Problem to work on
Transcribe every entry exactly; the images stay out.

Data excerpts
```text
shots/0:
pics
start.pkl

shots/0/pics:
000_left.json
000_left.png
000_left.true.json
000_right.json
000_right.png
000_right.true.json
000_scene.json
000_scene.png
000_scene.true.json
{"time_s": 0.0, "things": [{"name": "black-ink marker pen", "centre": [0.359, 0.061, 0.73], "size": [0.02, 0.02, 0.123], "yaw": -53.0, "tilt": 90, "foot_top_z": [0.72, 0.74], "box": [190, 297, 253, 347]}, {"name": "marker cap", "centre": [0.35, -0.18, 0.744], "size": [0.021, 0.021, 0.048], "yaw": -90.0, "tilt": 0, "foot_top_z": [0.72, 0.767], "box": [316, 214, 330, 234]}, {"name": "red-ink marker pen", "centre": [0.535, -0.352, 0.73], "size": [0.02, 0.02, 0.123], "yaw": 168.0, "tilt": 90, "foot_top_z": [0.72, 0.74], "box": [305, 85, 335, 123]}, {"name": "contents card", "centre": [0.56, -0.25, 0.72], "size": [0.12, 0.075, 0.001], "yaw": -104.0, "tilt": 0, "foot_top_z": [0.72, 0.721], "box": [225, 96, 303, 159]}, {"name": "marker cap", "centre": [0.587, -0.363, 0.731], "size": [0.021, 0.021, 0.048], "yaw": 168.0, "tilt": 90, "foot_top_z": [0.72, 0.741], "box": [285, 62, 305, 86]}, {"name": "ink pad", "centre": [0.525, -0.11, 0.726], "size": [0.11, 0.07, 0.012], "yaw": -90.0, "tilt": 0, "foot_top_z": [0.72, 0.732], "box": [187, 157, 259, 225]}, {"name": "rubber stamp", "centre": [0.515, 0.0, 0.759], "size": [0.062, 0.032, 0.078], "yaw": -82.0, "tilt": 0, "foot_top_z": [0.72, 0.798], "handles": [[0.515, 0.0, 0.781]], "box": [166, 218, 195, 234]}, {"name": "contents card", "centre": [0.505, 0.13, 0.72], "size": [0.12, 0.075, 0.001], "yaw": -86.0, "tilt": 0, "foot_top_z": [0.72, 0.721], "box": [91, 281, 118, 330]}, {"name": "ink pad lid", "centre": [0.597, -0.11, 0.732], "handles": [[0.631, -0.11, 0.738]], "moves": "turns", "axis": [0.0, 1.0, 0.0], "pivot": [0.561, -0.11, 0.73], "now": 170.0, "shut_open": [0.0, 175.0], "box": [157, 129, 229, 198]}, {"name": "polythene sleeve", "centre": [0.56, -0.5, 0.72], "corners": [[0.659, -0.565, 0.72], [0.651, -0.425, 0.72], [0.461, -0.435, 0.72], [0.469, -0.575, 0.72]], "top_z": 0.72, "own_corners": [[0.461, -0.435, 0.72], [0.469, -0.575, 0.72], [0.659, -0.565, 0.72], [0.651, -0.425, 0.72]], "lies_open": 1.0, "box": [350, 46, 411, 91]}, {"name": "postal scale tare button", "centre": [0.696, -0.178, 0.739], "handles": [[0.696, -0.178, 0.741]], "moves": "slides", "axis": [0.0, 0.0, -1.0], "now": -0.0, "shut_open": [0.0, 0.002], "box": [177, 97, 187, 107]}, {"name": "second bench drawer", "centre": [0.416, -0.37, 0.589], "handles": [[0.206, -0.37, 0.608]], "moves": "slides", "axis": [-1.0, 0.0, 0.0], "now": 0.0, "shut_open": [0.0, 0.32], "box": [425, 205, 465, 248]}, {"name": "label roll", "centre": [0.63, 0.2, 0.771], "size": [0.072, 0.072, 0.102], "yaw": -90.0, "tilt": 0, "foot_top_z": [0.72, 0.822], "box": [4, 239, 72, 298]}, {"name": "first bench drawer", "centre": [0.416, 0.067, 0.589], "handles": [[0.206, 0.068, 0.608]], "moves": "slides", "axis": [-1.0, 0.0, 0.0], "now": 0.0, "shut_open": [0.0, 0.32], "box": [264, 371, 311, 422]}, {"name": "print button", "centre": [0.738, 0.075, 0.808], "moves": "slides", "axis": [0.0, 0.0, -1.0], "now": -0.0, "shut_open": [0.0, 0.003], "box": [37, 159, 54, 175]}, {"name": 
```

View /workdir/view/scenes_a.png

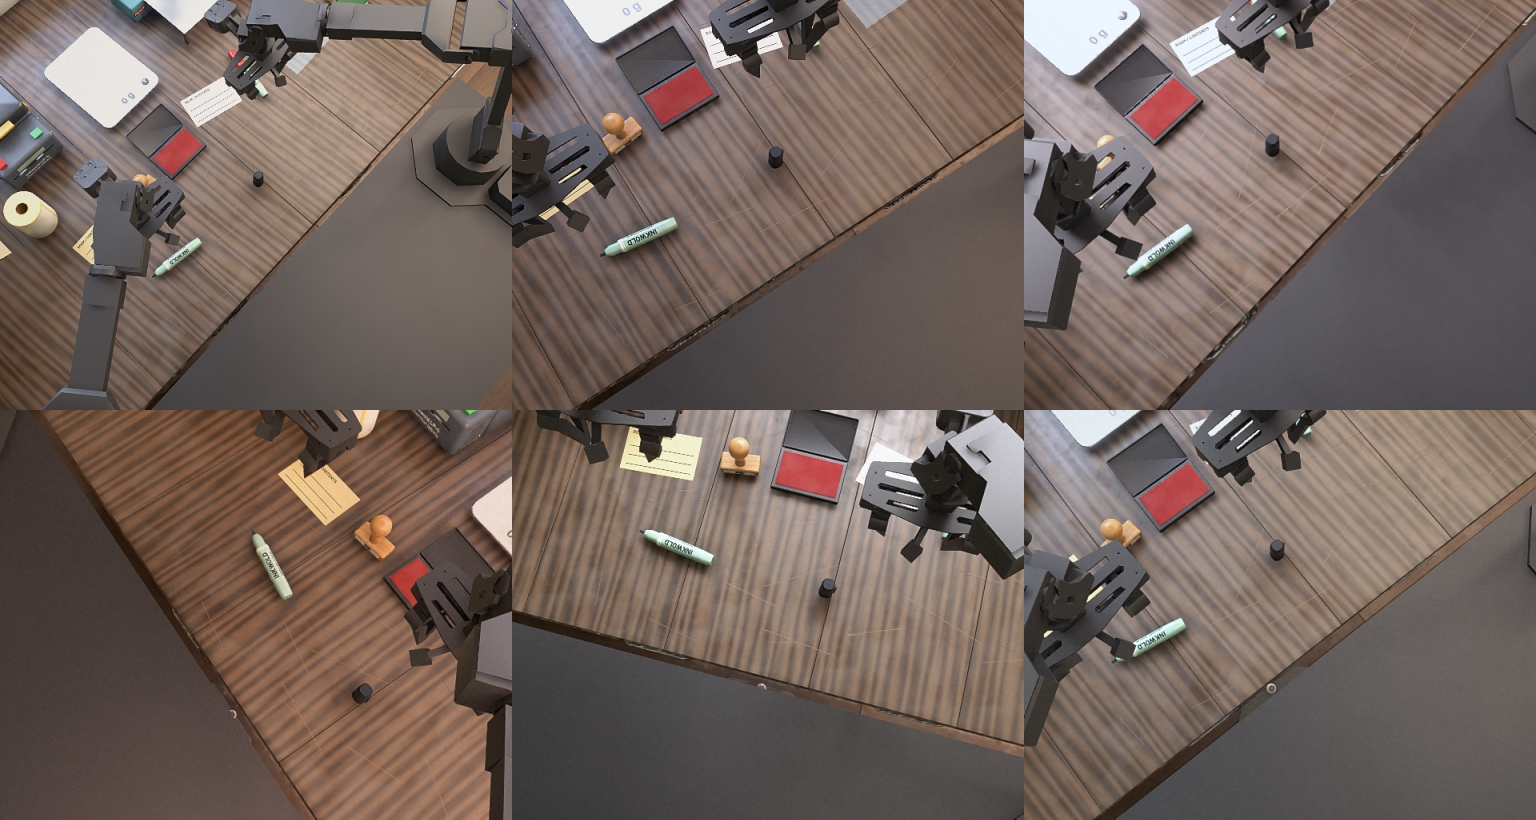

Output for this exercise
```text
shots/0:
pics
start.pkl

shots/0/pics:
000_left.json
000_left.png
000_left.true.json
000_right.json
000_right.png
000_right.true.json
000_scene.json
000_scene.png
000_scene.true.json
{"time_s": 0.0, "things": [{"name": "black-ink marker pen", "centre": [0.359, 0.061, 0.73], "size": [0.02, 0.02, 0.123], "yaw": -53.0, "tilt": 90, "foot_top_z": [0.72, 0.74], "box": [190, 297, 253, 347]}, {"name": "marker cap", "centre": [0.35, -0.18, 0.744], "size": [0.021, 0.021, 0.048], "yaw": -90.0, "tilt": 0, "foot_top_z": [0.72, 0.767], "box": [316, 214, 330, 234]}, {"name": "red-ink marker pen", "centre": [0.535, -0.352, 0.73], "size": [0.02, 0.02, 0.123], "yaw": 168.0, "tilt": 90, "foot_top_z": [0.72, 0.74], "box": [305, 85, 335, 123]}, {"name": "contents card", "centre": [0.56, -0.25, 0.72], "size": [0.12, 0.075, 0.001], "yaw": -104.0, "tilt": 0, "foot_top_z": [0.72, 0.721], "box": [225, 96, 303, 159]}, {"name": "marker cap", "centre": [0.587, -0.363, 0.731], "size": [0.021, 0.021, 0.048], "yaw": 168.0, "tilt": 90, "foot_top_z": [0.72, 0.741], "box": [285, 62, 305, 86]}, {"name": "ink pad", "centre": [0.525, -0.11, 0.726], "size": [0.11, 0.07, 0.012], "yaw": -90.0, "tilt": 0, "foot_top_z": [0.72, 0.732], "box": [187, 157, 259, 225]}, {"name": "rubber stamp", "centre": [0.515, 0.0, 0.759], "size": [0.062, 0.032, 0.078], "yaw": -82.0, "tilt": 0, "foot_top_z": [0.72, 0.798], "handles": [[0.515, 0.0, 0.781]], "box": [166, 218, 195, 234]}, {"name": "contents card", "centre": [0.505, 0.13, 0.72], "size": [0.12, 0.075, 0.001], "yaw": -86.0, "tilt": 0, "foot_top_z": [0.72, 0.721], "box": [91, 281, 118, 330]}, {"name": "ink pad lid", "centre": [0.597, -0.11, 0.732], "handles": [[0.631, -0.11, 0.738]], "moves": "turns", "axis": [0.0, 1.0, 0.0], "pivot": [0.561, -0.11, 0.73], "now": 170.0, "shut_open": [0.0, 175.0], "box": [157, 129, 229, 198]}, {"name": "polythene sleeve", "centre": [0.56, -0.5, 0.72], "corners": [[0.659, -0.565, 0.72], [0.651, -0.425, 0.72], [0.461, -0.435, 0.72], [0.469, -0.575, 0.72]], "top_z": 0.72, "own_corners": [[0.461, -0.435, 0.72], [0.469, -0.575, 0.72], [0.659, -0.565, 0.72], [0.651, -0.425, 0.72]], "lies_open": 1.0, "box": [350, 46, 411, 91]}, {"name": "postal scale tare button", "centre": [0.696, -0.178, 0.739], "handles": [[0.696, -0.178, 0.741]], "moves": "slides", "axis": [0.0, 0.0, -1.0], "now": -0.0, "shut_open": [0.0, 0.002], "box": [177, 97, 187, 107]}, {"name": "second bench drawer", "centre": [0.416, -0.37, 0.589], "handles": [[0.206, -0.37, 0.608]], "moves": "slides", "axis": [-1.0, 0.0, 0.0], "now": 0.0, "shut_open": [0.0, 0.32], "box": [425, 205, 465, 248]}, {"name": "label roll", "centre": [0.63, 0.2, 0.771], "size": [0.072, 0.072, 0.102], "yaw": -90.0, "tilt": 0, "foot_top_z": [0.72, 0.822], "box": [4, 239, 72, 298]}, {"name": "first bench drawer", "centre": [0.416, 0.067, 0.589], "handles": [[0.206, 0.068, 0.608]], "moves": "slides", "axis": [-1.0, 0.0, 0.0], "now": 0.0, "shut_open": [0.0, 0.32], "box": [264, 371, 311, 422]}, {"name": "print button", "centre": [0.738, 0.075, 0.808], "moves": "slides", "axis": [0.0, 0.0, -1.0], "now": -0.0, "shut_open": [0.0, 0.003], "box": [37, 159, 54, 175]}, {"name": 
```

View /workdir/view/scenes_a.png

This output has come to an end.